Hikayat Jaya Lengkara – merupakan karya sastra tulis melayu klasik Betawi, buah karya Muhammad Bakir. Beliau dan ketiga saudaranya dan Sapirin—yang sering juga disebut Guru Cit, adalah anggota keluarga Fadli yang aktif dalam proses menerjemahkan, menyadur dan penulisan. Tulisan ini disadur dari buku “Bunga Rampai Sastra Betawi”, Dinas Kebudayaan dan Permuseuman Propinsi DKI Jakarta Tahun 2002.
Sorak mengejek pasukan Dardimala dibalas oleh pekik peperangan pasukan Bujangga Dewa. Patih Budi Salam meniup sangkakala perang.
Gemuruhlah tempik sorak para prajurit yang saling menggempur. Gemerincing senjata berpadu dengan sorak-sorai para prajurit, pekik prajurit yang terluka dan ringkik kuda ikut meningkahi suasana peperangan.
Kematian menyambar-nyambar, iblis berkuasa atas manusia. Tak terhitung lagi prajurit gagah berani yang gugur. Kegetiran perang begitu nyata.
Maharaja Jaya Lengkara melihat, pasukan Dardimala kian mendesak Patih Budi Salam yang bertempur bagai singa tampak sudah berlumur darah.
Jaya Lengkara segera membunyikan sangkakala menarik pasukannya. Kedua pasukan mundur, tampak medan Yang dipenuhi mayat para pemberani. Segalanya merah kehitaman berbau amis.
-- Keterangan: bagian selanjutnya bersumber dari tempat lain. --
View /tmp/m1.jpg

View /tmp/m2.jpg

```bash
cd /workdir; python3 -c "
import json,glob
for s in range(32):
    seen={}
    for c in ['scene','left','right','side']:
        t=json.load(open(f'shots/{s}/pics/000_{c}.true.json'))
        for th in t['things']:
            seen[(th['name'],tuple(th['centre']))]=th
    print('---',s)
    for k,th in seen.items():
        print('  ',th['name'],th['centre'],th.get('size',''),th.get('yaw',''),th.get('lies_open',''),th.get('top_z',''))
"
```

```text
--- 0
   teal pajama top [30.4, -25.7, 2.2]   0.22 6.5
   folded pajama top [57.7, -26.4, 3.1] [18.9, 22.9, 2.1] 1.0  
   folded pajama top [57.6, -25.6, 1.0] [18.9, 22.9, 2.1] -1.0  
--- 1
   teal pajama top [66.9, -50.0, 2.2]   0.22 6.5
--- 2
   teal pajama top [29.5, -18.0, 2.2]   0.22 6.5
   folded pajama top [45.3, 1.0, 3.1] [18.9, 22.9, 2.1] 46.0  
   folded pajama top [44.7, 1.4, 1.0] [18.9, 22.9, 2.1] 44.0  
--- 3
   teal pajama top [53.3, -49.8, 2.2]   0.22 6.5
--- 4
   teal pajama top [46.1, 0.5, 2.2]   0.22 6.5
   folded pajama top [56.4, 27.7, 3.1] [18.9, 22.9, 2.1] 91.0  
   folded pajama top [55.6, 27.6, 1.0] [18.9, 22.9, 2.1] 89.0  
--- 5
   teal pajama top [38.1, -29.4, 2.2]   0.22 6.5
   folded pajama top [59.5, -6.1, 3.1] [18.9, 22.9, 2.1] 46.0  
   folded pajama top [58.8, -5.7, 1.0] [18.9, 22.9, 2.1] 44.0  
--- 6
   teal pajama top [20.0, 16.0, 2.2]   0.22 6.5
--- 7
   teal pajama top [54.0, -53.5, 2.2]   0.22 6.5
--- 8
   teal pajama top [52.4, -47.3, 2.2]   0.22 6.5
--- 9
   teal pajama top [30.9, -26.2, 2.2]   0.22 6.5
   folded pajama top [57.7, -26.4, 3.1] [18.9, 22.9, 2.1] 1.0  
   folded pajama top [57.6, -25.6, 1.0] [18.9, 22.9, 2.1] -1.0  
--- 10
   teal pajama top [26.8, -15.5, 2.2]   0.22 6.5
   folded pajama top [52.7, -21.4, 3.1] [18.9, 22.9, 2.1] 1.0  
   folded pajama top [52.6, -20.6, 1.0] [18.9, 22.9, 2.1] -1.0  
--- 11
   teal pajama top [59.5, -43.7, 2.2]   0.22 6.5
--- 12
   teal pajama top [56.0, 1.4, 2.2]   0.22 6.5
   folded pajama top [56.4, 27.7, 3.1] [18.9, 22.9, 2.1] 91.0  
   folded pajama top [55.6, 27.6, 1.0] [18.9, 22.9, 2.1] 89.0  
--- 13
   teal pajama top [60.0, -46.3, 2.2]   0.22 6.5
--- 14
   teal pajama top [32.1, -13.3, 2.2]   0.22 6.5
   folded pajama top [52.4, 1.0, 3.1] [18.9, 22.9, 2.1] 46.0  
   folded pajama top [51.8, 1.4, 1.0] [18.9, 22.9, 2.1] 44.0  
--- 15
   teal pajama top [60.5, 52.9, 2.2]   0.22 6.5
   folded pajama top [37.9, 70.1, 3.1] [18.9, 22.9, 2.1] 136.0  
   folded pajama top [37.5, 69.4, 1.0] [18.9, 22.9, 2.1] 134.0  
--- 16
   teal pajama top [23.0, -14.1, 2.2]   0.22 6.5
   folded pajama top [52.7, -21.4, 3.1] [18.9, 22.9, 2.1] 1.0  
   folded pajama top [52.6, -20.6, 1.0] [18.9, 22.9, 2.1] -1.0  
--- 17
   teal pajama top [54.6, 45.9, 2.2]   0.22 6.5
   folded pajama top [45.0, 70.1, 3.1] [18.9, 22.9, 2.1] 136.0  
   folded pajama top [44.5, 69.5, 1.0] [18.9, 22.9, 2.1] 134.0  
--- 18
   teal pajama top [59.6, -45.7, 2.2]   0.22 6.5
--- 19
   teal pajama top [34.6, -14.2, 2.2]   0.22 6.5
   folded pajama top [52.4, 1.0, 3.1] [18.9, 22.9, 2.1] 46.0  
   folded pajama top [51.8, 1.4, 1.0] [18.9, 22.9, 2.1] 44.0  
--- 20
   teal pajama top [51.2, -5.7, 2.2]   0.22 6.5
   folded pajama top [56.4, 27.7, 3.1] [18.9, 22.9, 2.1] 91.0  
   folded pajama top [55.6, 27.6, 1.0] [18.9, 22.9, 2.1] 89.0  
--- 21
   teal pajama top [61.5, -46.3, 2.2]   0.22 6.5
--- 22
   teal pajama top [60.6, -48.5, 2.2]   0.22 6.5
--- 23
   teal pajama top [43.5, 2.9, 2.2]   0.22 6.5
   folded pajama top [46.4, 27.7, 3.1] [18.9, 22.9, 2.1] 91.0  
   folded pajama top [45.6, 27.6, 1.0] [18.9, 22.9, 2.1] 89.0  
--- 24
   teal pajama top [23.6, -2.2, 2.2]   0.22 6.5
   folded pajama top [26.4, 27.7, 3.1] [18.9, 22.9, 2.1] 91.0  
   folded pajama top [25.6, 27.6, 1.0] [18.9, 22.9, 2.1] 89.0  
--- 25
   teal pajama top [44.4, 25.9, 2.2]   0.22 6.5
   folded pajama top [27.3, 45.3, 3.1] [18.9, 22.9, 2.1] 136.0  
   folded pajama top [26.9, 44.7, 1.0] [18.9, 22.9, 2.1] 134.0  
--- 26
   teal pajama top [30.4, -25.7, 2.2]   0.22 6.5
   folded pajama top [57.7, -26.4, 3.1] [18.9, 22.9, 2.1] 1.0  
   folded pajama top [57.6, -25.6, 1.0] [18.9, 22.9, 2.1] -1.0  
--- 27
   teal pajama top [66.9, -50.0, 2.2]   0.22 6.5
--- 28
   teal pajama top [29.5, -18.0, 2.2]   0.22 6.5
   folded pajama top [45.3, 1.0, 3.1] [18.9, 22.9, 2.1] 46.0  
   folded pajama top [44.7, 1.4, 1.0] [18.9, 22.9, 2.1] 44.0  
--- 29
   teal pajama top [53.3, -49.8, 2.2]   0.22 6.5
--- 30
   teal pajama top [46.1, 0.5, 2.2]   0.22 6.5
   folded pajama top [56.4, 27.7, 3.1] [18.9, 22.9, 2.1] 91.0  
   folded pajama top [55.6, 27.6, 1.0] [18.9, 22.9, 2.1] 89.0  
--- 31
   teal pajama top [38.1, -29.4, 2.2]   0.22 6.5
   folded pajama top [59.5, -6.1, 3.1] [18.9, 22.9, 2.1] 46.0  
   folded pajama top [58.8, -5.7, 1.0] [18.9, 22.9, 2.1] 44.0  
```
Burung-burung bangkai berterbangan, mentari redup di balik awan hitam, angin mendesau
Jaya Lengkara maju di atas kudanya, baju zirah keperakan tampak suram.
Dengan pongah Dardimala menghela gajahnya maju. Tanpa menunggu lama pertarungan terjadi. Dari atas gajahnya Dardimala menghujani Jaya Lengkara dengan panah.
Pertarungan begitu dahsyat, perisai Jaya Lengkara penuh ditancapi panah. Kuda perang Jaya Lengkara melompat kian kemari menghindarkan majikannya dari panah.
“Hua..ha..ha..ha, anak ingusan, menyerah sajalah kau!” seru Dardimala tergelak-gelak. Lembing di tangannya melesat ke jantung Jaya Lengkara.
Hikayat Jaya Lengkara – Pawang gajah tunggangan Dardimala menancapkan pasak kendali ke tengkuk gajahnya. Namun gajah itu kian liar. Dardimala memaki-maki.
Dalam kemarahannya Jaya Lengkara mengeluarkan bandringnya. Diputar-putarnya senjata itu, terdengar dengung menyakitkan telinga. Gajah tunggangan Dardimala jadi gugup tak terkendali.
Jaya Lengkara mengayunkan bandringnya, rantai senjata itu memanjang. Dardimala merunduk menghindari bandul senjata itu, namun rantai bandring membelitnya. Jaya Lengkara menarik bandring, jatuhlah Dardimala dari gajahnya.
Sekuat tenaga Dardimala meronta-ronta namun sia-sia, rantai kian erat membelitnya. Jaya Lengkara menghentak kudanya, Dardimala terseret kian kemari.
Gemuruh sorak-sorai pasukan Bujangga Dewa, para prajurit Dardimala menatap getir rajanya yang terseret-seret.
Dardimala diam tak lagi meronta. Jaya Lengkara menghentikan kudanya. Darah membasahi sekujur tubuh Dardimala.
“Aku mengaku kalah,” ucap Dardimala lemah, darah mengalir dari mulut dan hidungnya.
Patih Dardimala menarik pasukannya. Maharaja Dardimala menyatakan menyerah. Sejak saat itu Dardimala menjadi negeri taklukan dan harus membayar upeti pada Bujangga Dewa.
Pesta kemenangan berlangsung meriah di Bujangga Dewa. Syair-syair kepahlawanan diperdengarkan. Rakyat menari-nari di jalan-jalan. Namun mereka yang kehilangan suami, ayah, anak atau saudara dalam perang hanya dapat menangisi nasib.
Istana peristirahatan Karang Tritis, Jaya Lengkara beserta Tuan Putri Ratna Kemala sang Permaisuri melepas kepenatan bersama.
“Kakanda, sudah lama Adinda tidak makan hati kijang,” ujar Ratna Kemala
“Akan kupanggilkan pelayan untuk menyembelih kijang di taman istana.”
“Tidak, aku ingin kijang hasil buruanmu sendiri,” rengek Tuan Putri.
Jaya Lengkara tersenyum seraya meraih busurnya, “Tunggulah sejenak Adinda, tak sampai senja Kanda akan datang dengan kijang tergemuk di hutan ini.”